NOVARA Nell’aula della Corte d’Assise di Novara il 10 dicembre non c’erano G (oggi residente nella nostra zona) e C, le due vittime che grazie alla loro denuncia avevano scoperchiato la psicosetta divenuta nota alle cronache come “setta delle bestie”, un sistema che procedeva indisturbato da 35 anni con base in un casolare nei boschi di Cerano (Novara) e in alloggi dislocati tra Milano, Rapallo e Vigevano.
Entrambe hanno preferito non presentarsi, ma affidare le loro parole all’avvocata Silvia Calzolaro. «Il momento della verità e della giustizia è ormai prossimo. Le vostre decisioni rappresentano un messaggio chiaro e potente a chiunque possa credere di poter agire con la stessa crudeltà e impunità. Con tutto il nostro dolore, ma anche con tutta la nostra fiducia». Un’assenza giustificata dal «carico emotivo che le ha accompagnate in questo processo. Mi hanno chiesto di farmi portavoce del loro stato d’animo», riporta Calzolaro in aula.

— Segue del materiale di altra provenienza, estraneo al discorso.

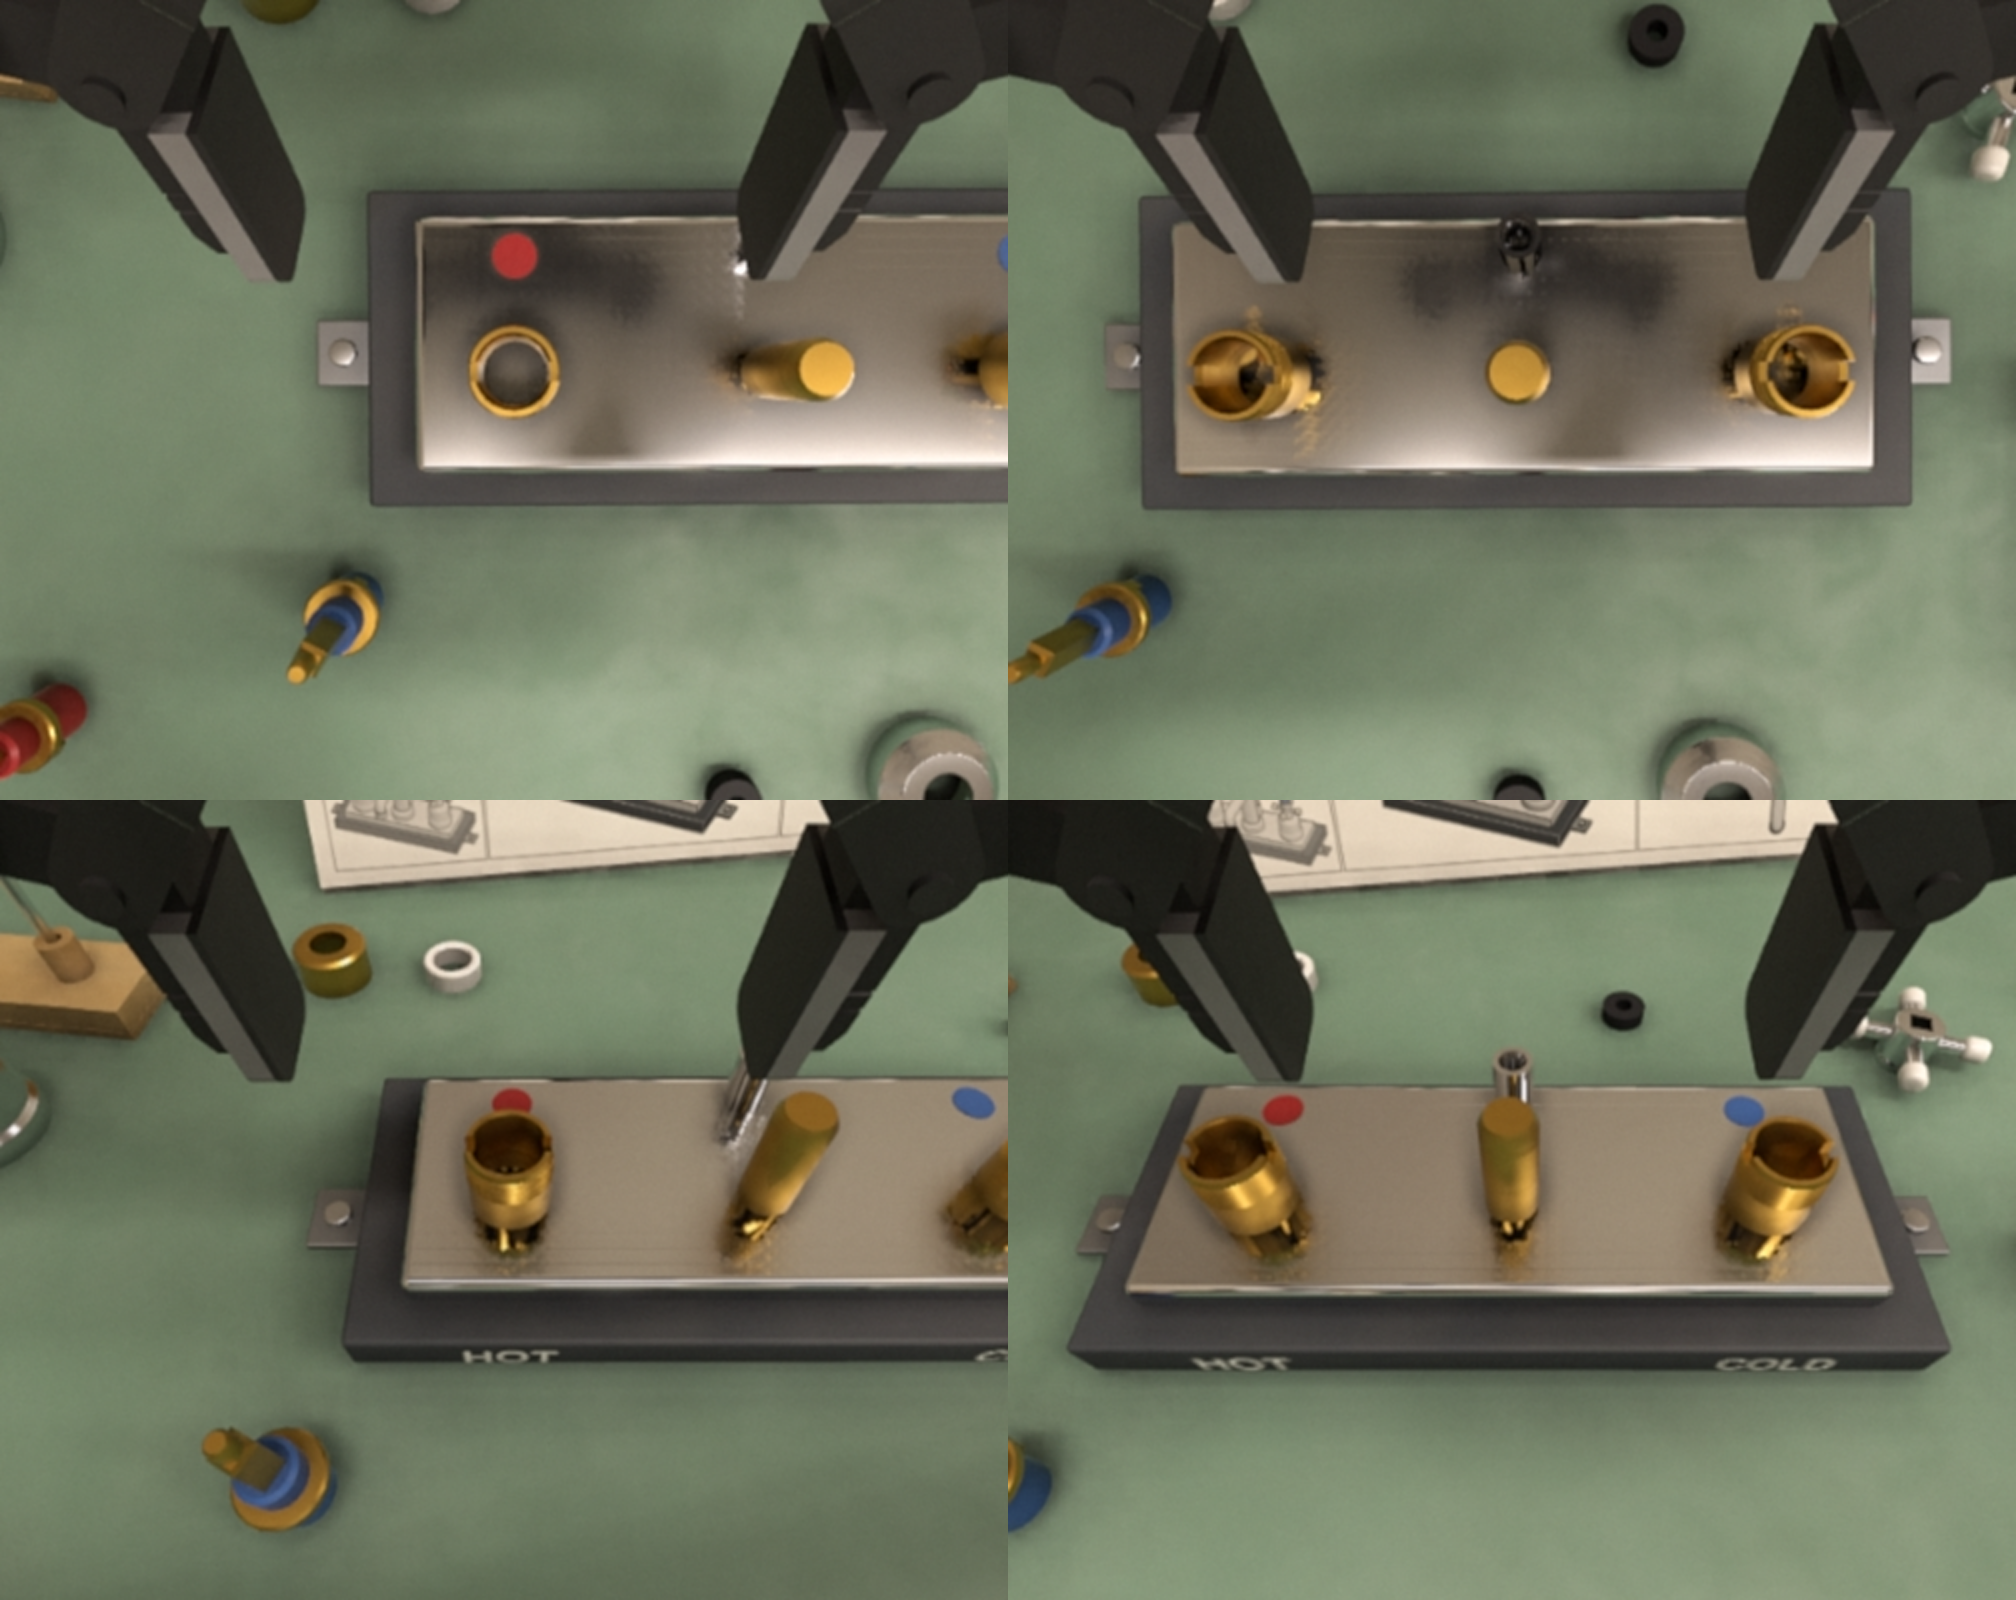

L’organizzazione scoperta grazie alle indagini della Polizia nel 2020 ha portato all’identificazione di 26 imputati accusati di associazione per delinquere finalizzata alla riduzione in schiavitù commettendo violenze sessuali anche su minori. Per loro a luglio la pubblica ministera Silvia Baglivo aveva chiesto complessivamente quasi 230 anni di carcere con pene dai 7 ai 18 anni in base ai ruoli svolti.
Nel processo che rappresenta un unicum (è la prima volta che in Corte d’Assise di Novara entra il reato di riduzione in schiavitù), la sentenza è prevista per gennaio. Nel frattempo, nelle repliche avvocati e imputati sembrano seguire direzioni discordanti. I primi ricondurrebbero al dottore (Gianni Maria Guidi, deceduto nel marzo del 2023) tutte le responsabilità, mentre gli imputati, nel corso del processo, avrebbero parlato più volte di una parità tra tutti i membri.
Tra gli imputati, oltre al dottore, promotore della setta, e alla sua convivente, ci sono editori, psicologhe, negozianti, maestri di danza, un medico e un veterinario attivi nei diversi luoghi in cui indisturbati si occupavano di adescare le giovani vittime.